Neues aus der Neurologie: Intramuskuläre Gabe von Dormicum als Alternative beim Status epilepticus?

Abstract:

Im Februar 2012 wurde im New England Journal of Medicine die RAMPART Studie (Rapid Anticolvulsant Medication Prior to Arrival Trial)[1] veröffentlicht, die sich mit der präklinischen Behandlung des Status epilepticus auseinandersetzt.

Methode:

Die Autoren Silbergleit et al. führten eine randomisierte Doppelblindstudie durch, indem sie in der Kontrollgruppe die intravenöse Gabe von Tavor (Lorazepam) mit der intramuskulären Gabe von Dormicum (Midazolam) in der Versuchsgruppe untersuchten. Diese Studie wurde in den USA durchgeführt, einem Paramedic System ohne flächendeckende Beteiligung von Notärzten.

Einschlusskriterium war das Vorliegen eines Krampfanfalls, der länger als 5 Minuten andauerte und noch bei Eintreffen der Paramedics andauerte. Primärer Endpunkt war die Beendigung des Krampfanfalls bei Eintreffen in der Notaufnahme, festgestellt durch die einliefernden Paramedics. Sekundäre Endpunkte der Studie waren die Intubationspflichtigkeit, wiederholt auftretende Krampfanfälle und Zeitpunkt der Beginn der Therapie sowie Zeit bis zur Terminierung des Krampfanfalls nach Gabe der Medikamente.

Die zu überprüfenden Hypothese war, dass Dormicum i.m. appliziert der Gabe von Tavor i.v. appliziert nicht unterlegen war.

Ergebnis:

In der Gruppe, die mit Dormicum i.m. behandelt wurden, krampften 73,4 % der Patienten bei Aufnahme in der Notaufnahme nicht mehr. Bei der Gruppe mit Tavor i.v. waren es 63,4% (p<0,001). Dies war der primäre Endpunkt, der zugunsten der Dormicum-Gruppe ausgefallen ist.

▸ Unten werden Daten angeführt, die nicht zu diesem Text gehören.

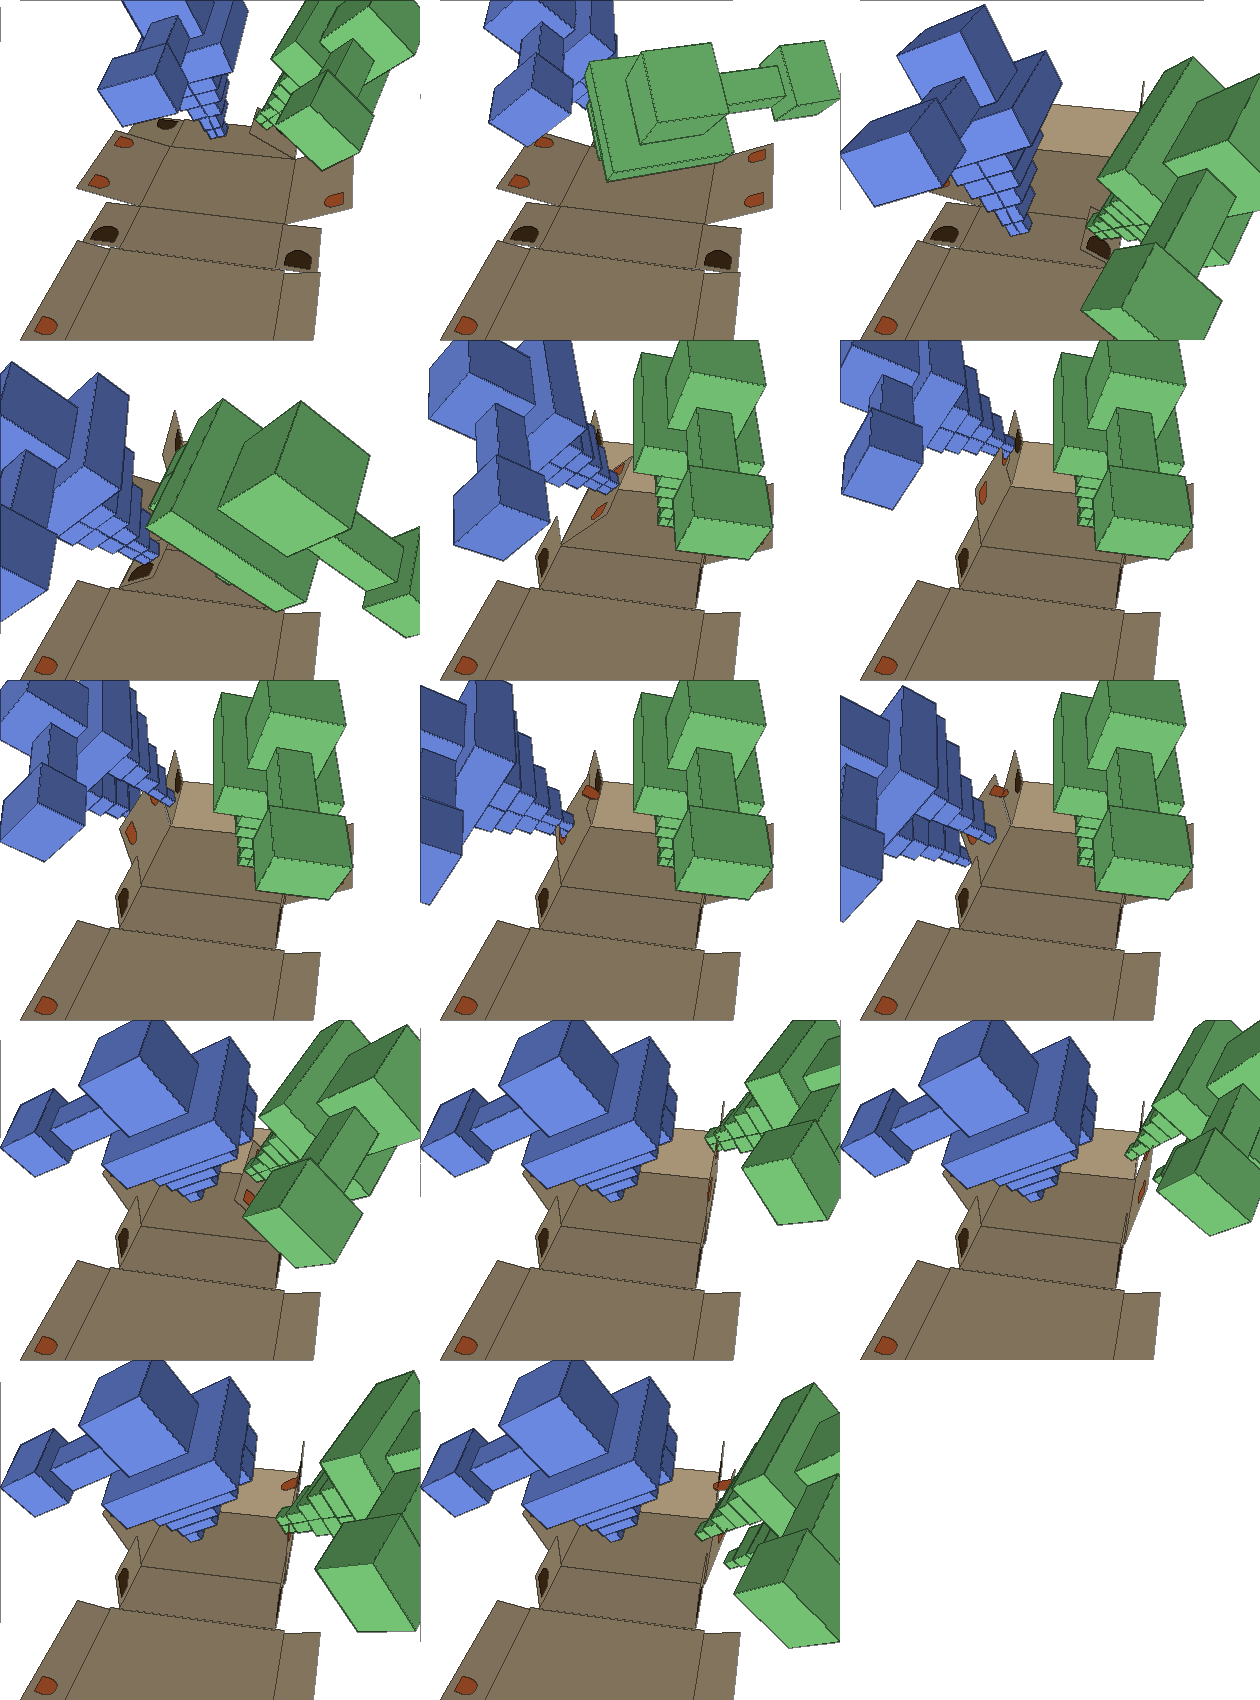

Bei den sekundären Endpunkten gab es geringere Unterschiede. Es wurden in beiden Gruppen ähnlich viele Patienten in der Notaufnahme intubiert (14,1 % bei Dormicum und 14,4 % bei Tavor). Auch das Wiederauftreten von Krampfanfällen war vergleichbar (11,4 % bei Dormicum und 10,6 % bei Tavor). Deutlich schneller war der Beginn der Behandlung mit der i.m. Gabe von Dormicum nach Eintreffen der Paramedics (1,2 Minuten) gegenüber der i.v. Gabe von Tavor (4,8 Minuten). Dabei setzte die Wirkung von Dormicum erst nach 3,3 Minuten ein, während Tavor schon nach 1,6 Minuten Wirkung zeigte. Nebenwirkungen traten in beiden Gruppen vergleichbar oft auf.

Folgerung:

Die Autoren schließen aus ihrer Studie, dass die i.m. Gabe von Dormicum zumindest genau so sicher und effektiv ist, wie die i.v. Gabe von Tavor.

Detaillierte Diskussion:

Die Studie PHTSE[2] (Prehospital Treatment of Status Epilepticus aus dem Jahr 2001) untersuchte im Jahr 2001 die Effektivität der i.v. Gabe von Tavor, Diazepam verglichen mit einem Placebo beim Status epilepticus. Das Ergebnis war, dass auch Diazepam eine gute Wirkung zeigte, Tavor bezogen auf die Durchbrechung des Krampfanfalls allerdings überlegen war (59,1 % bei Tavor ohne Krampfanfall in der Notaufnahme vs. 42,6 % mit Diazepam).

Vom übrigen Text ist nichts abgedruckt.